His being so far away and yet here makes you lonely.

You stare at your lasagne, which is ugly and has congealing historical layers, like a starchy lump of cliff — not something you can eat.

There’s a plate of allegedly Moroccan casserole in front of him. It hasn’t been attempted.

This isn’t having lunch with him, this is visiting lunch with him.

You should have brought your own food to ignore — bad cheese and wet pickle, nasty bread — it would have been cheaper.

I hate pickle.’

‘Well, I didn’t know that.’

‘Well, I’ve been telling you for thirty-seven years.’

Start as you’d rather not have to continue.

You remember arriving early — the more important the occasion, the earlier you’ll be — and then having to wander, wait, lean against the warmed bulk of the embankment wall.

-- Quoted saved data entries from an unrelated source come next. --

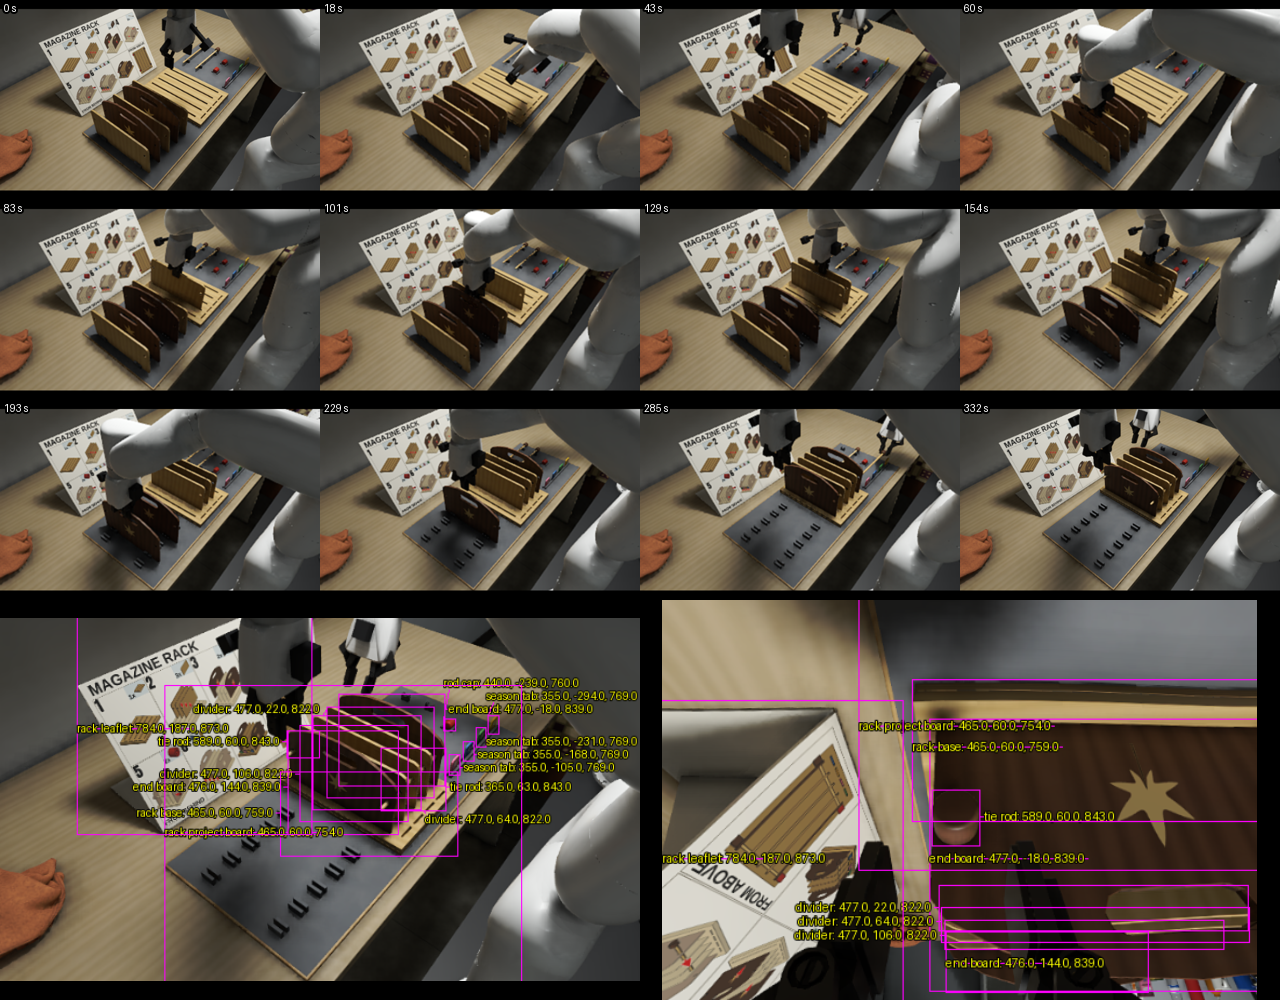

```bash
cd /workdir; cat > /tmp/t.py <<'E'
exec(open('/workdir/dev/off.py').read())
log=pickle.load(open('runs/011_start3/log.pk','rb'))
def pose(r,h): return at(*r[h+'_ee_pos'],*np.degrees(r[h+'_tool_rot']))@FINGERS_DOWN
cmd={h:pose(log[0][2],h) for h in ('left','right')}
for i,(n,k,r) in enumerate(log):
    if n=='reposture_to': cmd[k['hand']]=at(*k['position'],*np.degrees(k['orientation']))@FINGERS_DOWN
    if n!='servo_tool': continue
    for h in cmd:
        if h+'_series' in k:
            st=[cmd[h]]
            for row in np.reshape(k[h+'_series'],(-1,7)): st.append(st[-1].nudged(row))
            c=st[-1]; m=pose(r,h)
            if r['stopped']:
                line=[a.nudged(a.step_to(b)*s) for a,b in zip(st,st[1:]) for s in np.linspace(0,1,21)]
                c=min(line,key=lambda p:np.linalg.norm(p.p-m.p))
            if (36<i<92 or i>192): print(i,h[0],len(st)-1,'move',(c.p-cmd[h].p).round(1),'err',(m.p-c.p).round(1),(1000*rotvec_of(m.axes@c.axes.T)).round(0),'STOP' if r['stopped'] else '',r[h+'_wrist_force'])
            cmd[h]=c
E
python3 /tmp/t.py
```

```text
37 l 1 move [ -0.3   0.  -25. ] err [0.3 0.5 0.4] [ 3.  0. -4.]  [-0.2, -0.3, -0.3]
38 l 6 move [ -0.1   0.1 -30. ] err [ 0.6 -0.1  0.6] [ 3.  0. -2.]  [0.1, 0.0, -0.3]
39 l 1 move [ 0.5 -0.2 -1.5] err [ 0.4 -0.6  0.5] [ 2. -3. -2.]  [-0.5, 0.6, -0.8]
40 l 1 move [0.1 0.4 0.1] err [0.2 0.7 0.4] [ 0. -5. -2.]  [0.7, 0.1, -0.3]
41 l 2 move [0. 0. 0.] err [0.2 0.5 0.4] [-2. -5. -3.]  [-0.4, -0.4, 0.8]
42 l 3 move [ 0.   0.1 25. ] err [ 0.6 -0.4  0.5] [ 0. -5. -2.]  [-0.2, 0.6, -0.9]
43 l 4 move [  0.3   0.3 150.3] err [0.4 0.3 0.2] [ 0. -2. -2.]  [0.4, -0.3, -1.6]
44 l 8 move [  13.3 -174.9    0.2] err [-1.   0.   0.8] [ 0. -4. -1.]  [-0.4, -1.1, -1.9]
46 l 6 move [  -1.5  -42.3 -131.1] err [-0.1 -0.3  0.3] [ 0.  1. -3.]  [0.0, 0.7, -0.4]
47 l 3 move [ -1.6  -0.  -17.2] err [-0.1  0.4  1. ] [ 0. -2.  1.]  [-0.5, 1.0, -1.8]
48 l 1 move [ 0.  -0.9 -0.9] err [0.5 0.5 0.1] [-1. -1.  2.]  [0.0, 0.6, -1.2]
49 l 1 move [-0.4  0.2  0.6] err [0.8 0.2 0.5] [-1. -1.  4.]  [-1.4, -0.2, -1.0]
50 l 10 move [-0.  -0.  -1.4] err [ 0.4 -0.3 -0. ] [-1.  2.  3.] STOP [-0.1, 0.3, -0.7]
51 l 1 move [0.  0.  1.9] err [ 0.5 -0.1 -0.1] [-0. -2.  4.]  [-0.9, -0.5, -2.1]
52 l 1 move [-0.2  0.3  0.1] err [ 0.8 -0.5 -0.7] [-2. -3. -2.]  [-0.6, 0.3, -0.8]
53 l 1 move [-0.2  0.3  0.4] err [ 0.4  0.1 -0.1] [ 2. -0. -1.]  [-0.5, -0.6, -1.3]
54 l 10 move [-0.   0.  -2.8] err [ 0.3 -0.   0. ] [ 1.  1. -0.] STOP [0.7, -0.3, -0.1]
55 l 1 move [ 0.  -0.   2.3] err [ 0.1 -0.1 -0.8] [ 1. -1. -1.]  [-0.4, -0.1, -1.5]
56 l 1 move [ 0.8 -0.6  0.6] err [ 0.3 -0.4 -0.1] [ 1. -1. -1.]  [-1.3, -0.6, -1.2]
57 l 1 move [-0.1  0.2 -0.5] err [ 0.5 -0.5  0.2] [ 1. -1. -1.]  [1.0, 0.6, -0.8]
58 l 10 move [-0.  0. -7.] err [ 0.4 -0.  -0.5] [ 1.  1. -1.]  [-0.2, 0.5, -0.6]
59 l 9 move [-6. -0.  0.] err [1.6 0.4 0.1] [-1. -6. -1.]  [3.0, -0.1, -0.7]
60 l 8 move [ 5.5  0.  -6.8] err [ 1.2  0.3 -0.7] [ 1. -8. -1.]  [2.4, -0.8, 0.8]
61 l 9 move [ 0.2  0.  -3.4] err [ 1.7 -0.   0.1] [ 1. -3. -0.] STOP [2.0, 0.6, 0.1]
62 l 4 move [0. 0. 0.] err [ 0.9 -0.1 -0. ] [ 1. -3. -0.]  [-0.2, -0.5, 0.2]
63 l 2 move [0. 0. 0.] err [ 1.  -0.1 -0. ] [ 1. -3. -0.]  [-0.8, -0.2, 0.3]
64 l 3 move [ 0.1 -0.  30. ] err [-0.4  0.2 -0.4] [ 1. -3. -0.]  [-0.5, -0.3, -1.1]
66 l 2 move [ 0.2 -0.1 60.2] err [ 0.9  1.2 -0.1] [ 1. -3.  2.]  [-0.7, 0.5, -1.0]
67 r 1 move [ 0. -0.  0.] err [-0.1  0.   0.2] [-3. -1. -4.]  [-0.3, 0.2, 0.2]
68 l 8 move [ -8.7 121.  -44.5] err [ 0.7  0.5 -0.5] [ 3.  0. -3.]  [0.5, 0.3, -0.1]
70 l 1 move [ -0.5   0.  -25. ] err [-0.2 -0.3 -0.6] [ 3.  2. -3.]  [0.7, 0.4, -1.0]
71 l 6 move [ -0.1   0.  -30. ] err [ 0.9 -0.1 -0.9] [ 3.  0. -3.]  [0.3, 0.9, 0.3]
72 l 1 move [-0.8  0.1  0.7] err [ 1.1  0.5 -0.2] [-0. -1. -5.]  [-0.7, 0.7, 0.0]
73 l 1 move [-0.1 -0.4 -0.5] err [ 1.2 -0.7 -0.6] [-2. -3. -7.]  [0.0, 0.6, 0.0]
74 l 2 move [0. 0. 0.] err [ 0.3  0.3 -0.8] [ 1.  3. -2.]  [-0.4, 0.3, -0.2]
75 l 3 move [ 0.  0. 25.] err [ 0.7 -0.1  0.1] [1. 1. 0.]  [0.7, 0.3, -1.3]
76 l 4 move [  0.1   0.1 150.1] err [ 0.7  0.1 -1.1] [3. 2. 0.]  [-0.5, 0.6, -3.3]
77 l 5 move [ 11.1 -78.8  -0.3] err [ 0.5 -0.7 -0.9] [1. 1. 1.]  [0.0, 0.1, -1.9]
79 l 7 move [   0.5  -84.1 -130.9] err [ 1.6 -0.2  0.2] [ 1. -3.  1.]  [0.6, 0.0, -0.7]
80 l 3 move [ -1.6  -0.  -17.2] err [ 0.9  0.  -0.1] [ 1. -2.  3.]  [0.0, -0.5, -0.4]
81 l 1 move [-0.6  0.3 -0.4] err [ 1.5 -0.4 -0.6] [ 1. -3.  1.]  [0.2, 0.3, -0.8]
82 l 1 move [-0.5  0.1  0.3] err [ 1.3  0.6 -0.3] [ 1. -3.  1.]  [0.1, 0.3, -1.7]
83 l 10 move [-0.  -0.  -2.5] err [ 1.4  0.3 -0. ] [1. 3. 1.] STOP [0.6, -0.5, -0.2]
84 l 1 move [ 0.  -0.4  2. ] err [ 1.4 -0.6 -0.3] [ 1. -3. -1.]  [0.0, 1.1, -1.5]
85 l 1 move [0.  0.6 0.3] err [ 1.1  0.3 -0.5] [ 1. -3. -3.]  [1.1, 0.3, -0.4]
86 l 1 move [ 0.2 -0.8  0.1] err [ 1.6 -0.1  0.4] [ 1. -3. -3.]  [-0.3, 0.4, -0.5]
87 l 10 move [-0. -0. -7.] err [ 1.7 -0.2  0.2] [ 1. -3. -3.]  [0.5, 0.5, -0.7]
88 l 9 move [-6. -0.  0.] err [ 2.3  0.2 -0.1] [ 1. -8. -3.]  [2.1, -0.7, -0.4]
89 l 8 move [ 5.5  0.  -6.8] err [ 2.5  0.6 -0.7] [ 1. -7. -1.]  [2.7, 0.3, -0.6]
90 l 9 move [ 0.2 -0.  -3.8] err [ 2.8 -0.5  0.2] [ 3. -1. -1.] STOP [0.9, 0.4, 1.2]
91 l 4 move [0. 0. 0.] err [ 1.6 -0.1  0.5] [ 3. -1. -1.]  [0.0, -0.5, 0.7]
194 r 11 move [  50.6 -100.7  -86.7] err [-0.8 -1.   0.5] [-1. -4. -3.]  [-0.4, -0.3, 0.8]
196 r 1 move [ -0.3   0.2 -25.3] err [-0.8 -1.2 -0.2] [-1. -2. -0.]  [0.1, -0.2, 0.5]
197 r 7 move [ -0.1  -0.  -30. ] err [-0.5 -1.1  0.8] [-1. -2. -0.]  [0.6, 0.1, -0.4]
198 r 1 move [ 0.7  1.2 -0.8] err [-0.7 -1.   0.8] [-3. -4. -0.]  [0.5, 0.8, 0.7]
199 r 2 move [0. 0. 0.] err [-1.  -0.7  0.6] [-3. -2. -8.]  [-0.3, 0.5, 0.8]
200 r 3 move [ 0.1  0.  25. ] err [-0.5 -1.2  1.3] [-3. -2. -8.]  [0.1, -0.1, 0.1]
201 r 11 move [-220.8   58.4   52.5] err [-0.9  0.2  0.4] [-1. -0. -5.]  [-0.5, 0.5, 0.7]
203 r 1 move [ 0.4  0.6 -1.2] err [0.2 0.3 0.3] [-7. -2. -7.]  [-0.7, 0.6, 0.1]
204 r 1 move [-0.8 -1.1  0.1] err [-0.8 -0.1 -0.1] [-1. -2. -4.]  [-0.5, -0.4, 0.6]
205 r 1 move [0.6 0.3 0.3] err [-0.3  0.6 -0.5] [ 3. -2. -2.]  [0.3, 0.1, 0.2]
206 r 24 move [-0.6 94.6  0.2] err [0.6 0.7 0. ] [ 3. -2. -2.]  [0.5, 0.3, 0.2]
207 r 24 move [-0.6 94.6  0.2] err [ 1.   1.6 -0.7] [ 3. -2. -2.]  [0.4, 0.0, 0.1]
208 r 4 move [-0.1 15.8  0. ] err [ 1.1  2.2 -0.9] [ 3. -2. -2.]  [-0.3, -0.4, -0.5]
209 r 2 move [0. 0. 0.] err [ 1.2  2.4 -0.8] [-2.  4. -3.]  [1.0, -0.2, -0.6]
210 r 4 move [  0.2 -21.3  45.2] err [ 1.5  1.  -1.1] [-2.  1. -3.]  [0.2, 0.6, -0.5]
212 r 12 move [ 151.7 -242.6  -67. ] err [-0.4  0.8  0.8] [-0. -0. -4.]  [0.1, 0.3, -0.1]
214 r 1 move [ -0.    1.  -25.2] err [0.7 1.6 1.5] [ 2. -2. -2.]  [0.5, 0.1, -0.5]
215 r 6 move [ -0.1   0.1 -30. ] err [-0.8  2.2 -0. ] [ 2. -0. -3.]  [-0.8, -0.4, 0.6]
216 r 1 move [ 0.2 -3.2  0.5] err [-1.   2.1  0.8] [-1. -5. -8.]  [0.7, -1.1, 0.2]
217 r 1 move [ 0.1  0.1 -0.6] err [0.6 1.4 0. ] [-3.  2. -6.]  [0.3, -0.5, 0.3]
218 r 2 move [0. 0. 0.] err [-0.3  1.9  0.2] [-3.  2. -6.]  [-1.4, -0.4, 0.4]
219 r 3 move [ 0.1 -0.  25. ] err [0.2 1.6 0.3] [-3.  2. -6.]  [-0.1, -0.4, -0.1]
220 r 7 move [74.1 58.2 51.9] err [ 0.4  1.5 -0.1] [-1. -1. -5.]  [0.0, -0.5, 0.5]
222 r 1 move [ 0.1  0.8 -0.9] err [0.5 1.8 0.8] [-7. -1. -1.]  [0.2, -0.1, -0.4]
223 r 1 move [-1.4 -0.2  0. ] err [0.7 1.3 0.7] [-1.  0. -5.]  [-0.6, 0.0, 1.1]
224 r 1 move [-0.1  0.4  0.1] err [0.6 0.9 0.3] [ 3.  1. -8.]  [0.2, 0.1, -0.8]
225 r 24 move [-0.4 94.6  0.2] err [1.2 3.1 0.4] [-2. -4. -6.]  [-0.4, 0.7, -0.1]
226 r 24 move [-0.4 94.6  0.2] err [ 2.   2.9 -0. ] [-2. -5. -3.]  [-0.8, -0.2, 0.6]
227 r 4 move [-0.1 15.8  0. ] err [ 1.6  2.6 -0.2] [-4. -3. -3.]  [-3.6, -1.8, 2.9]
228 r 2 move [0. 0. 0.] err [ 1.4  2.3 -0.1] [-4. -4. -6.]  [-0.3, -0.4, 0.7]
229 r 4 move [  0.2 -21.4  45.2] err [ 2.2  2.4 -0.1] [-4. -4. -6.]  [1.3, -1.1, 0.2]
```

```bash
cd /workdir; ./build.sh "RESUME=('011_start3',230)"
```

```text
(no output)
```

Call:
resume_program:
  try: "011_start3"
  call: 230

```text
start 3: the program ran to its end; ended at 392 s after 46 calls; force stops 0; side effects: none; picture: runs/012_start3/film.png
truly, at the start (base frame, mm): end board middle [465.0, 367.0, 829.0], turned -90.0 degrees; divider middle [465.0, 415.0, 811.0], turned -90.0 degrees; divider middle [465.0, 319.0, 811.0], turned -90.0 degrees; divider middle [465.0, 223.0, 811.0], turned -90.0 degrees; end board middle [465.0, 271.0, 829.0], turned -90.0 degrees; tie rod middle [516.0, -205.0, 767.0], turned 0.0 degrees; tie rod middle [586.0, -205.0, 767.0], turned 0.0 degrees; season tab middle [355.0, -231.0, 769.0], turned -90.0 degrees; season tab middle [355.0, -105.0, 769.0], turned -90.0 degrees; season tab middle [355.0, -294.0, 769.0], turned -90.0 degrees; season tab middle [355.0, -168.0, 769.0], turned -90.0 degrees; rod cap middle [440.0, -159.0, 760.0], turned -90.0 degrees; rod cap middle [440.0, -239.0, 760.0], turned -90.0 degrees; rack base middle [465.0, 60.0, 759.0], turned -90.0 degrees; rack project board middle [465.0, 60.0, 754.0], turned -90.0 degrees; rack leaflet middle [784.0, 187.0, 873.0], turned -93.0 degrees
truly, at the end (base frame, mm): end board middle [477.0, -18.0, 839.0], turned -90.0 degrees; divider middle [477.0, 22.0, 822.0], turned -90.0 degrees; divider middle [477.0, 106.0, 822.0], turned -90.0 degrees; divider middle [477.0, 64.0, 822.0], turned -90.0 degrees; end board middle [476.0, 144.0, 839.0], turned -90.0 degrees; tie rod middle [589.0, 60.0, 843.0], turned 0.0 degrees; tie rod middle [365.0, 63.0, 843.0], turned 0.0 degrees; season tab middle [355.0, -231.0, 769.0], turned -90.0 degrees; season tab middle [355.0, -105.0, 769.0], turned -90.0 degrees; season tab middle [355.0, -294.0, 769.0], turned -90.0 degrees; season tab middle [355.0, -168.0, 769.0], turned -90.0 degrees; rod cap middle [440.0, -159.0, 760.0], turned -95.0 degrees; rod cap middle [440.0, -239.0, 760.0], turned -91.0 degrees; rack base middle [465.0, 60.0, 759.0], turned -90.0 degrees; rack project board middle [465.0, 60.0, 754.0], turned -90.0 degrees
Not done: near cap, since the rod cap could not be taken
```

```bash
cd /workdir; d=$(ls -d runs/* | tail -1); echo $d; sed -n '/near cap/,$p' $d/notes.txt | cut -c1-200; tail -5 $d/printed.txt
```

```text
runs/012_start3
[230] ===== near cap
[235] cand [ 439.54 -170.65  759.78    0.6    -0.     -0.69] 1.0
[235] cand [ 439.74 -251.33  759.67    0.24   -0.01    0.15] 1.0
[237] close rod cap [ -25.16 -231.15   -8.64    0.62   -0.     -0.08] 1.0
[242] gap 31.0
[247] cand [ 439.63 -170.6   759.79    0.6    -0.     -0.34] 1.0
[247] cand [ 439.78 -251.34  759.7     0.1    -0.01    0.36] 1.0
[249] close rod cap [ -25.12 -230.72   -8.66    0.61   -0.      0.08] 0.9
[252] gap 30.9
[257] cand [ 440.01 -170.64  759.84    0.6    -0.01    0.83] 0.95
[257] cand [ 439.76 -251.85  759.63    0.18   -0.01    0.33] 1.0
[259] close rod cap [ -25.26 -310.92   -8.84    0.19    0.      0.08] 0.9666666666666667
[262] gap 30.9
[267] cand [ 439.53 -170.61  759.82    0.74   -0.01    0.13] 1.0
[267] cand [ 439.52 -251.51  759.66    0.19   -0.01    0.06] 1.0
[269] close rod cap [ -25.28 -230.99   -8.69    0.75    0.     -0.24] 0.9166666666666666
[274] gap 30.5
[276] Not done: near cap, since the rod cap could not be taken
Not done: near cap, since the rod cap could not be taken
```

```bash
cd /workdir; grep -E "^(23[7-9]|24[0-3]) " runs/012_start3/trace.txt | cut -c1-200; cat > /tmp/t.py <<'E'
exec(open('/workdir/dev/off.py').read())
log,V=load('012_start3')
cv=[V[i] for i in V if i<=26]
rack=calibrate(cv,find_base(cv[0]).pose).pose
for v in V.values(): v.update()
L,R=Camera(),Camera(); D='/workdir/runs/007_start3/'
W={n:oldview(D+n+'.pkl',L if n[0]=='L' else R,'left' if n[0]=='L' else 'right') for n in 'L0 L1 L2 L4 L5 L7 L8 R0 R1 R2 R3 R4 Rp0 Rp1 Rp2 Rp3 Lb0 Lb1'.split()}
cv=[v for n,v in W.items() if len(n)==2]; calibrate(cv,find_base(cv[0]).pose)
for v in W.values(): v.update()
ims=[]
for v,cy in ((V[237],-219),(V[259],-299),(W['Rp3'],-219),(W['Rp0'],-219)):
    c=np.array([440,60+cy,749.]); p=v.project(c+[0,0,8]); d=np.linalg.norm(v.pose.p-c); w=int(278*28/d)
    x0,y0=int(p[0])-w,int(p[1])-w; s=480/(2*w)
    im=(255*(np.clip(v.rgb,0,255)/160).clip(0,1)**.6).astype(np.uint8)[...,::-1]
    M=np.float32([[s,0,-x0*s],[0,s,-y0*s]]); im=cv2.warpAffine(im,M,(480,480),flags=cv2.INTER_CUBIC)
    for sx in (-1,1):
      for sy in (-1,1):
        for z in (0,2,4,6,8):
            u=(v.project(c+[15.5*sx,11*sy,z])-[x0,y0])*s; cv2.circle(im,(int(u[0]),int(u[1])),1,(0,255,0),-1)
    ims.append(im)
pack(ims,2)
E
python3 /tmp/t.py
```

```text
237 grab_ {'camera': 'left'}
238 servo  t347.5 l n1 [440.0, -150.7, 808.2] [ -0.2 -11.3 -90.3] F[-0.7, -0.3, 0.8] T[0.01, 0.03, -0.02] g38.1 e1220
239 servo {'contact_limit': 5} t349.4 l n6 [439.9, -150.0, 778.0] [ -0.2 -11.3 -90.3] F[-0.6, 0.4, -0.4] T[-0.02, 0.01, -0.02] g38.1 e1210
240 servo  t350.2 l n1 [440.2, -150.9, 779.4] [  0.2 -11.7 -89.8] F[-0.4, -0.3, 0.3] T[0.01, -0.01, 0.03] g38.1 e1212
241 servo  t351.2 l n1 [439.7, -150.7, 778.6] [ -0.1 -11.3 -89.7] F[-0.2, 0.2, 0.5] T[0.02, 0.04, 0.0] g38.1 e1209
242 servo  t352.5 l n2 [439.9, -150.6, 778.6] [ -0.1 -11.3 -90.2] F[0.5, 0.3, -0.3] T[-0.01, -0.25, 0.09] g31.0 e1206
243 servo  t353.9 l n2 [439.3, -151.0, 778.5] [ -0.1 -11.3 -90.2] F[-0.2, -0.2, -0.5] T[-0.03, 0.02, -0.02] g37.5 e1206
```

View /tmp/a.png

It felt good, reliable, relaxing.

Not like this.

You’d looked down at the retreated tide and the narrow drifts of dirty sand it had abandoned. They made you think this lets it seem that somewhere underneath the grey and the burden of straight edges, unnatural angles, London could still be a living thing and might simply shrug one random morning and crack its surfaces and let fundamental elements — sand, rock, water — run loose.

Which might just have been something to consider rather than considering this man and your imminent meeting, or it might have been caused by the slowed and silvered air and the city being briefly turned to silhouettes, lacework and bright prospects. There was a sweetness when you breathed, as if leaves were waking somewhere out of sight.

You were happy. Unmistakably.

You didn’t quite believe that you were happy because of him, but could have been persuaded.

Then he arrived — quick and with a slight flail in his limbs, a vaguely tangential approach — and his nervousness made you nervous, as if he had identified a threat you couldn’t place.

They’re worse now, your nerves, because you are so firmly by yourself. Still, he would do you no harm. You can tell. This is rare in men, in people, and is therefore attractive and it makes you miss him.